Appendix D: Full Python Implementation of Nucleus Sampling
While Beam Search is great for accuracy, Nucleus Sampling is the gold standard for creativity (chatbots).
import torch
import torch.nn.functional as F
def top_p_sampling(logits, p=0.9, temperature=1.0):
"""
logits: [batch_size, vocab_size]
p: cumulative probability threshold (e.g., 0.9)
temperature: softmax temperature
"""
# 1. Apply Temperature
logits = logits / temperature
# 2. Sort logits in descending order
sorted_logits, sorted_indices = torch.sort(logits, descending=True)

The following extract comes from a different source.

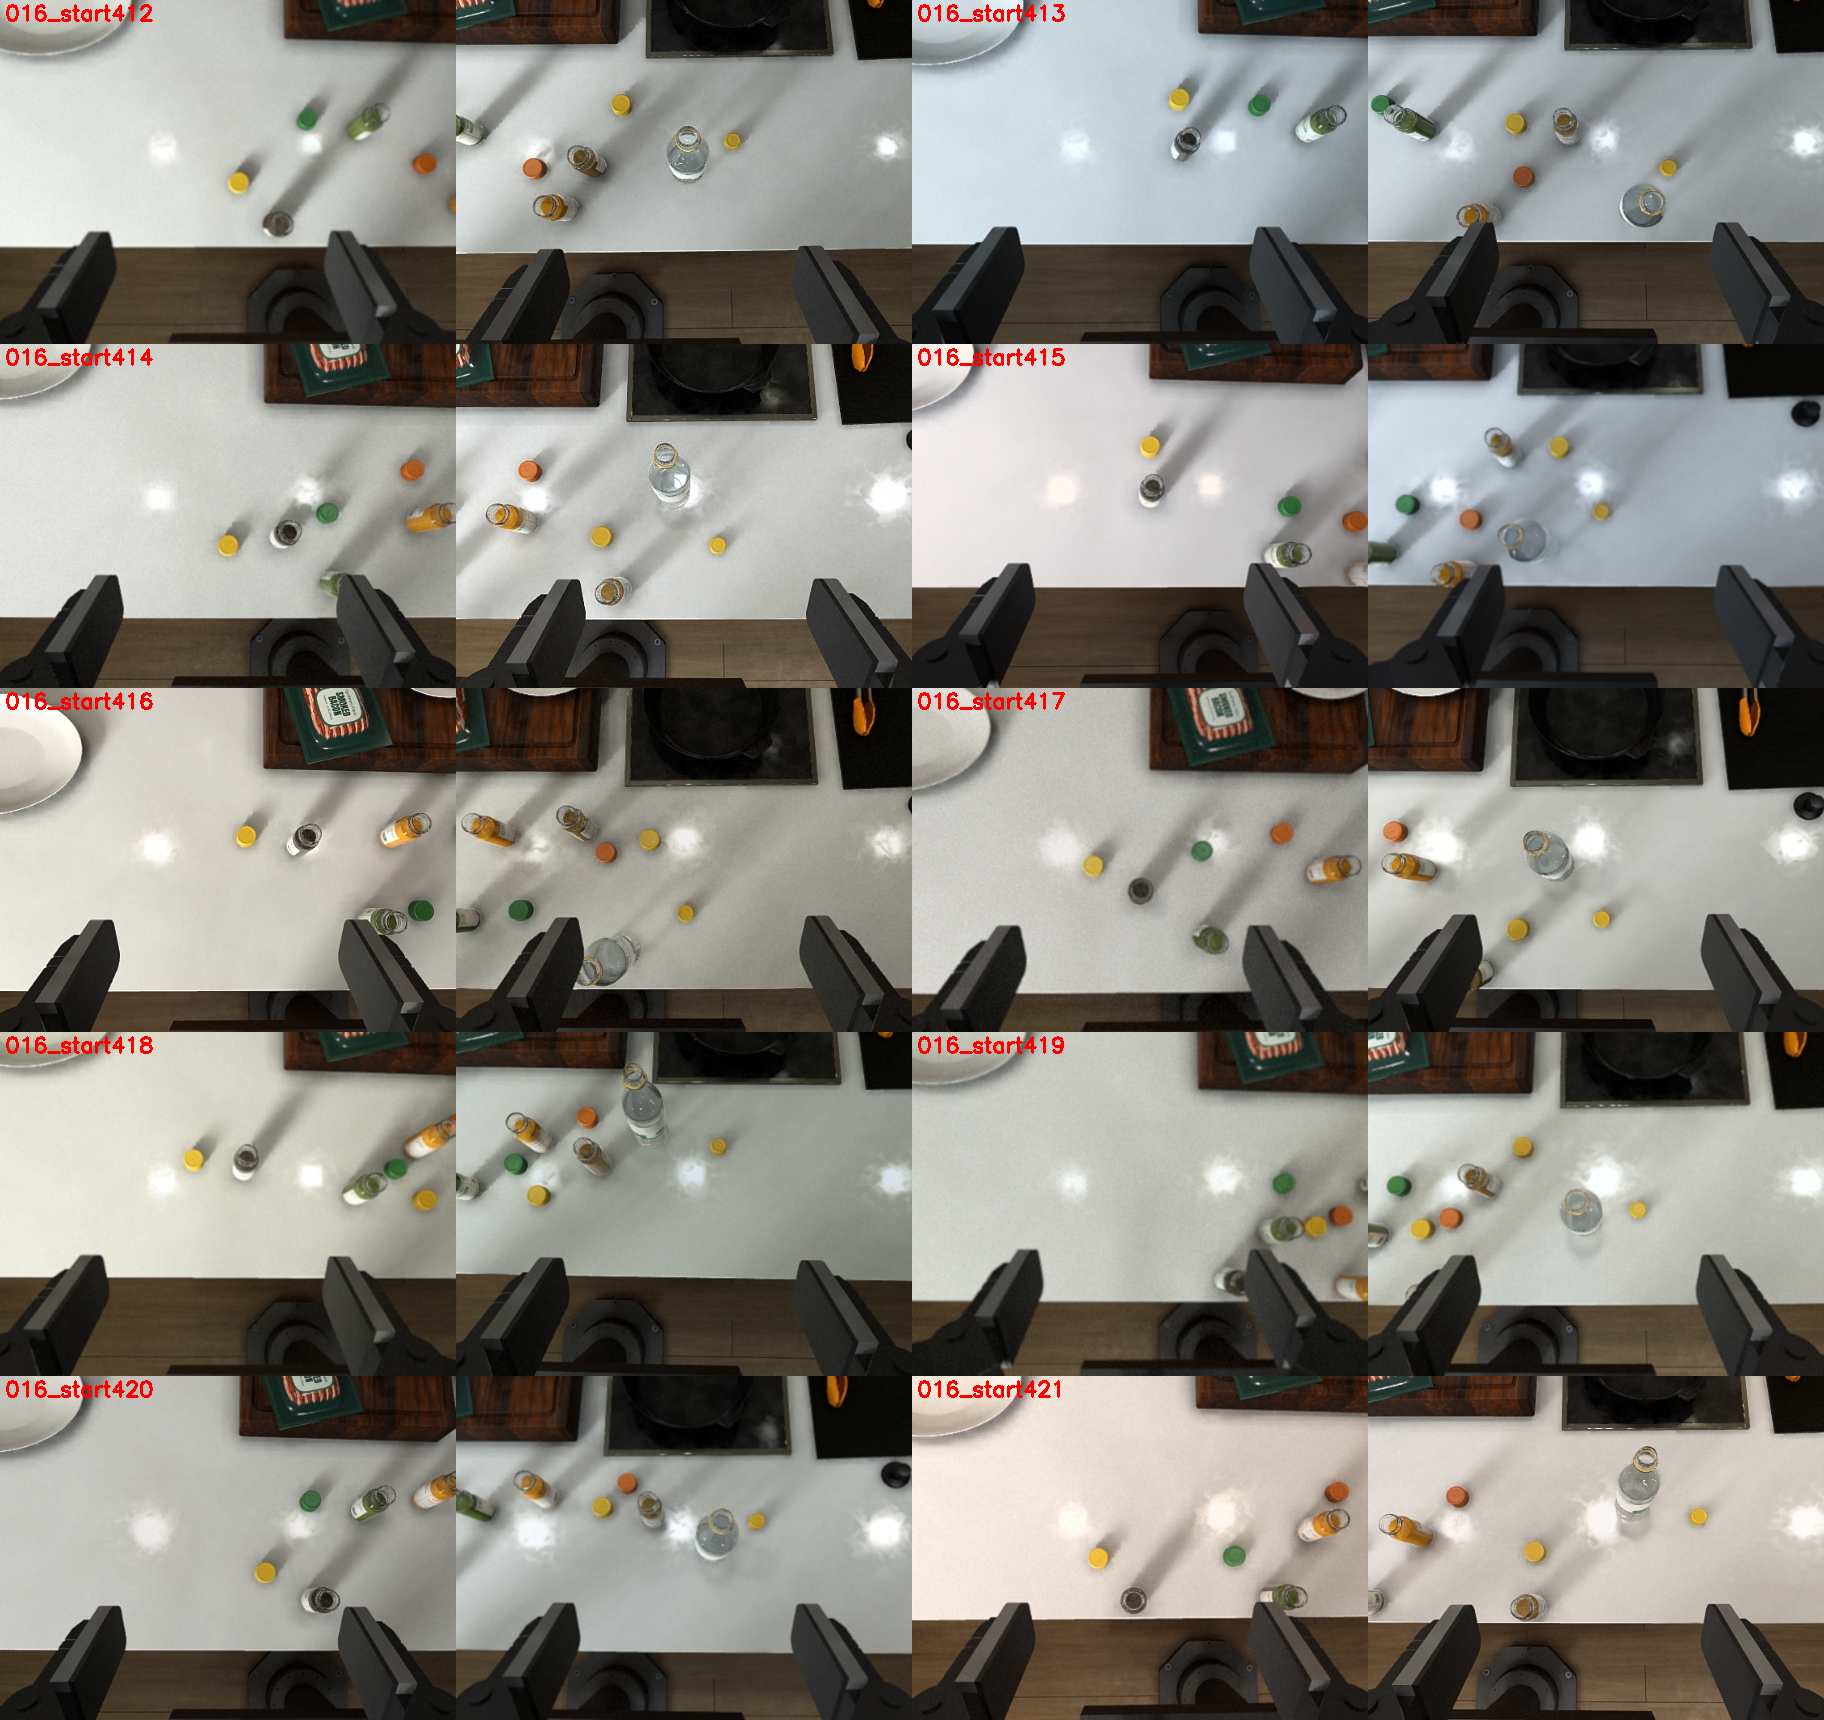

# 3. Compute cumulative probabilities
cumulative_probs = torch.cumsum(F.softmax(sorted_logits, dim=-1), dim=-1)
# 4. Create a mask for tokens to remove
# We want to keep tokens where cumulative_prob <= p
# But we must always keep the first token (even if its prob > p)
sorted_indices_to_remove = cumulative_probs > p
# Shift the mask to the right to keep the first token above the threshold
sorted_indices_to_remove[..., 1:] = sorted_indices_to_remove[..., :-1].clone()
sorted_indices_to_remove[..., 0] = 0
# 5. Scatter the mask back to the original indices
indices_to_remove = sorted_indices_to_remove.scatter(1, sorted_indices, sorted_indices_to_remove)
# 6. Set logits of removed tokens to -infinity
logits[indices_to_remove] = float('-inf')
# 7. Sample from the filtered distribution
probs = F.softmax(logits, dim=-1)
next_token = torch.multinomial(probs, num_samples=1)
return next_token
Conclusion
Beam Search is the “Minimum Path Sum” of the NLP world. It’s a graph search algorithm designed to find the optimal path through a probabilistic space.
As an ML Engineer, you won’t just call model.generate(). You will tune K, implement length penalties, and optimize the KV-cache to balance the delicate trade-off between Latency (cost) and Quality (BLEU score).
Key Takeaways:
- Greedy is fast but risky.
- Beam Search is standard for “correctness” tasks.
- Length Normalization is mandatory.
- KV Caching is essential for speed.